Preferably is the solar cell according to the invention a substantially planar (flat) solar cell or a substantially tubular Solar cell, preferably using flat substrate glasses or tubular substrate glasses become. in principle is subject to the solar cell according to the invention no restriction with regard to their shape or to the shape of the substrate glass. In the case of a tubular Solar cell is the outer diameter a tubular one Substrate glass of the solar cell preferably 5 to 100 mm and the Wall thickness of the tubular Substrate glass preferably 0.5 to 10 mm.

In a further preferred embodiment of the invention, the solar cell has functional layers. The functional layers of the solar cell preferably consist of conductive and transparent conductive materials, of photosensitive compound semiconductor materials, of buffer materials and / or metallic back contact materials. If at least two solar cells are connected in series, a thin-film photovoltaic module is produced which is encapsulated, in particular by encapsulation with SiO ₂ , plastics and films, such as, for example, silicon dioxide. B. EVA (ethylene-vinyl acetate), lacquer layers and / or protected by another substrate glass from environmental influences. The further substrate glass can be the same substrate glass as already included in the solar cell, but it can also be another, z. Example, a biased by ion exchange substrate glass, his.

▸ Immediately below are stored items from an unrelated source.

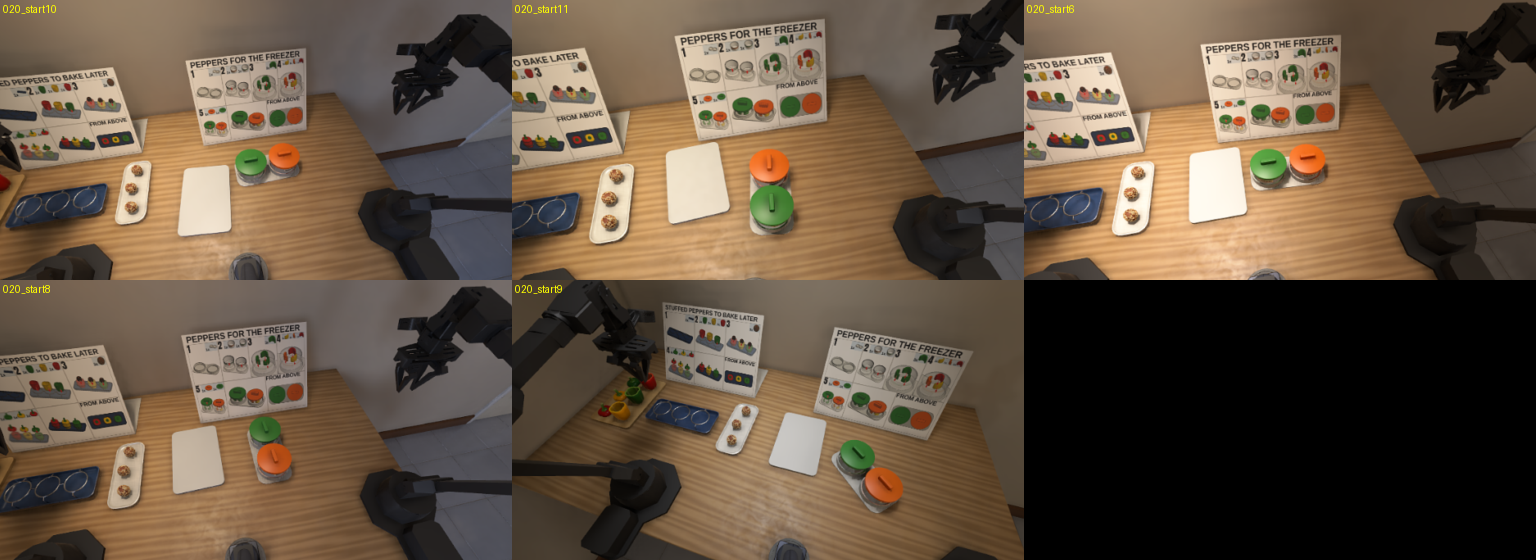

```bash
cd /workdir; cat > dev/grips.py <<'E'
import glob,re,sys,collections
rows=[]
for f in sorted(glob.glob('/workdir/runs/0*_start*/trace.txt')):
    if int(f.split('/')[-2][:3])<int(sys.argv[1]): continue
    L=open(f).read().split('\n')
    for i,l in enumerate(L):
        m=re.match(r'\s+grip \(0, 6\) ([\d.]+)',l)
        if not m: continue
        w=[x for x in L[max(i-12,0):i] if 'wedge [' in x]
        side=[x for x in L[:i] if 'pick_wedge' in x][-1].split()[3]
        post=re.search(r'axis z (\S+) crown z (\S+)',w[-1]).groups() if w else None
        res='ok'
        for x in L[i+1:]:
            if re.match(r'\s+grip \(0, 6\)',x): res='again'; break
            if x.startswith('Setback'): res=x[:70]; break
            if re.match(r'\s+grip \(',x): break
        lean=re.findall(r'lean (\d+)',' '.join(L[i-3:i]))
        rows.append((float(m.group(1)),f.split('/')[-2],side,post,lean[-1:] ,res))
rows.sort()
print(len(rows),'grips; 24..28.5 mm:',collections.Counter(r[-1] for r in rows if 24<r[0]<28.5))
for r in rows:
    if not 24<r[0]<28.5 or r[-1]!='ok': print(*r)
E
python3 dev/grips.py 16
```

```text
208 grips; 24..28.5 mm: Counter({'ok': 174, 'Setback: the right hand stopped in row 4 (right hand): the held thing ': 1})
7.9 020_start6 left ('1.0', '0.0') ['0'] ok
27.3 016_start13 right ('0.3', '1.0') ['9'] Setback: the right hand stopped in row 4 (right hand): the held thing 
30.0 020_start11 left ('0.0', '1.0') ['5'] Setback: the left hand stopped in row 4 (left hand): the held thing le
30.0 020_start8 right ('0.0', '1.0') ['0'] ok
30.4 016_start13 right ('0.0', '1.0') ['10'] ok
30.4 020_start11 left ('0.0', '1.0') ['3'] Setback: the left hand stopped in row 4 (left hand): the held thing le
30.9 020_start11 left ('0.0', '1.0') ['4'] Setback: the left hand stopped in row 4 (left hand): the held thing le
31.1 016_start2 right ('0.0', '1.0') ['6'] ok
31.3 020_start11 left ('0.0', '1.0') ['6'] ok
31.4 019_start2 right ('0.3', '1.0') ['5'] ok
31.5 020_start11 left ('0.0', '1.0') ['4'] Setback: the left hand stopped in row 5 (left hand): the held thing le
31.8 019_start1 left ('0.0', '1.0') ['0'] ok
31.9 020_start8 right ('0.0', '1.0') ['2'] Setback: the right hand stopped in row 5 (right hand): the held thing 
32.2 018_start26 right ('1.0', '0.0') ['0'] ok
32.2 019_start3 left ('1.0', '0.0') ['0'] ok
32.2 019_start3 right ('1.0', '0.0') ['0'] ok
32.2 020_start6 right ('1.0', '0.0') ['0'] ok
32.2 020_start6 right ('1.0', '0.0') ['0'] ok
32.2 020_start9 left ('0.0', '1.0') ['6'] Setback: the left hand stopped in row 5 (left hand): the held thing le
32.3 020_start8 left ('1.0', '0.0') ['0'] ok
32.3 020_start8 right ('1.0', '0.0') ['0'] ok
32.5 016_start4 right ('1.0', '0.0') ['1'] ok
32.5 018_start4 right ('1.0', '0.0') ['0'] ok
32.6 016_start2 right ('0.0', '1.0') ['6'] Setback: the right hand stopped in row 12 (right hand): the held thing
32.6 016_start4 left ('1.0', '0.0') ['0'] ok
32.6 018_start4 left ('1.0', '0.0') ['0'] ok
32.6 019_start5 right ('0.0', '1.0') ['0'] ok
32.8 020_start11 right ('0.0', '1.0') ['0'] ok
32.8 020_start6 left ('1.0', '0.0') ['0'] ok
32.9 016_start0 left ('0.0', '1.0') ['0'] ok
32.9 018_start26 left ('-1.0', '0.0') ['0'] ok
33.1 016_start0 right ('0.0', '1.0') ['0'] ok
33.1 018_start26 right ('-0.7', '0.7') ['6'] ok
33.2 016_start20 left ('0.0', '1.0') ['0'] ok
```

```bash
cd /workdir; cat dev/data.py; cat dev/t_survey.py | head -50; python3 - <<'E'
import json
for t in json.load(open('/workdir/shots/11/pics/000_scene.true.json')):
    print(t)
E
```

The Solar cell preferably has at least one photoactive semiconductor on top of the substrate glass or a previously coated substrate glass applied at a temperature> 550 ° C has been. Preferably, this temperature is less than the transformation temperature Tg of the substrate glass.

Preferably the solar cell is a compound semiconductor-based thin-film solar cell, as will be exemplified below.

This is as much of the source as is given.